BY REGAN HOERL
SC Contributing Writer
Graduating in the fall is a pretty scary concept for most ESU students because post-graduation only means one thing—finding the perfect job.
Sometimes, graduates rush to find a job in their field, only to be disappointed that it wasn’t what they expected.
In my experiences, every great job I’ve ever had took planning, practice, and participation, especially on my end.
The following are some tips and guidance to help watch your back while you’re job hunting in the “real world.”
Do not settle for the first job that has “work from home,” “make $15 dollars an hour,” or “marking supervisor for human resources department wanted part-time” in the description. Unless these jobs come with a listing of what qualifications and education are needed, then the job is probably phony.
You have just graduated with, in assumption, a Bachelor’s degree from a university. You are worth well more than minimum wage or a little above it. Be prepared for phony jobs hidden in “trusted” websites.
Do not use Craigslist to find your dream job. Craigslist has more than 50 million viewers a month. Within these viewers, there are always scammers.
For example, Jessicah found a transcriptionist job on Craigslist a few months ago. She transcribed sermons for pastors, and was paid via credit cards every two weeks. She would use the credit card to pay herself and the publisher located in England. Jessicah, in turn, finds out that she is using stolen credit cards to pay off scammers in other countries. Jessicah has to file a report with the police.
A few websites that are better for job hunting are indeed.com, careerbuilder.com, and monster.com.
Take time to build a resume. College experience is not just about how you do. It is also about what you do. I am a writing major at the ESU. Therefore, instead of letting my resume say I had all A’s in my writing classes, I joined Calliope and became the submissions editor. I also work for the Writing Studio in the Kemp Library. Unless you are simply a genius and are recognized as such, you’re going to need experience in your field doing something of relevance.

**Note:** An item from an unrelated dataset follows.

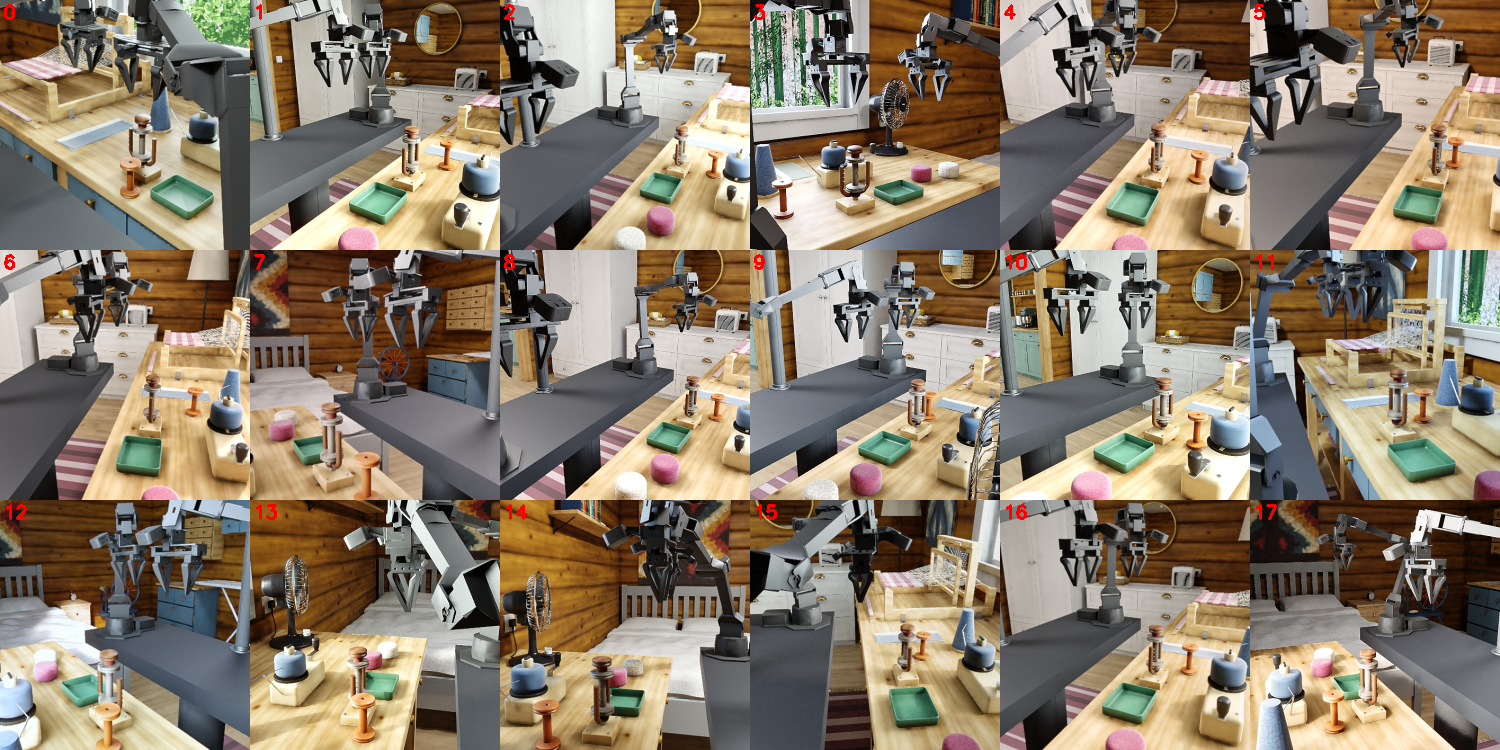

Plan for an internship. Internships, paid or unpaid, show that your communicative skills are not the only reason you chose a degree in speech communication. Having a part time job that will pay for your loans or bills, but participating in an internship will better your chances of finding a job. Companies like to see that you’re more than interested in the field you’ve obtained a degree in.
Keep a communicative outlet for professional connections you may have. This one is more of a suggestive sell. Make yourself a LinkedIn page. LinkedIn offers both the attention getting idea of a social networking page, and a professional communicative outlet for your past and present good-standing relationships. Instead of tweeting about how you can’t find a job in your field, this website lets you have a profile picture and initiates job connections for you. It is a free website that you can host with your portfolio or graduation project. This website, along with your resume, internship, and smiling face, will land you the perfect job in no time.